The New Orleans Jazz & Heritage Festival on Wednesday announced a star-studded lineup for the 2012 event, April 27-29 and May 3-6, including Tom Petty and the Heartbreakers, Foo Fighters, the Eagles, Zac Brown Band, Florence + the Machine, Feist, John Mayer, Herbie Hancock, Ne-Yo, Al Green, My Morning Jacket, Jill Scott, Bon Iver, Janelle Monae and Paulina Rubio.

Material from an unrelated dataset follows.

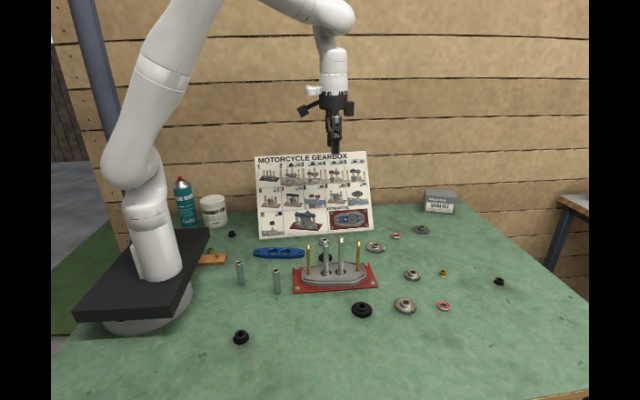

Additional names announced Wednesday: Trombone Shorty, Neville Brothers, Allen Toussaint, Bunny Wailer, Bonnie Raitt, Irma Thomas, Maze featuring Frankie Beverly, Dr. John, Yolanda Adams, Iron & Wine, Pete Fountain, Rodrigo y Gabriela, Steel Pulse, Rebirth Brass Band, Grace Potter & the Nocturnals, Esperanza Spalding, Funky Meters, Levon Helm Band with special guest Mavis Staples, Sharon Jones & the Dap-Kings, Aaron Neville, Steve Earle, Galactic, Preservation Hall Jazz Band 50th Anniversary Jam, Little Anthony and the Imperials, Ani DiFranco, Givers, Kermit Ruffins & the Barbecue …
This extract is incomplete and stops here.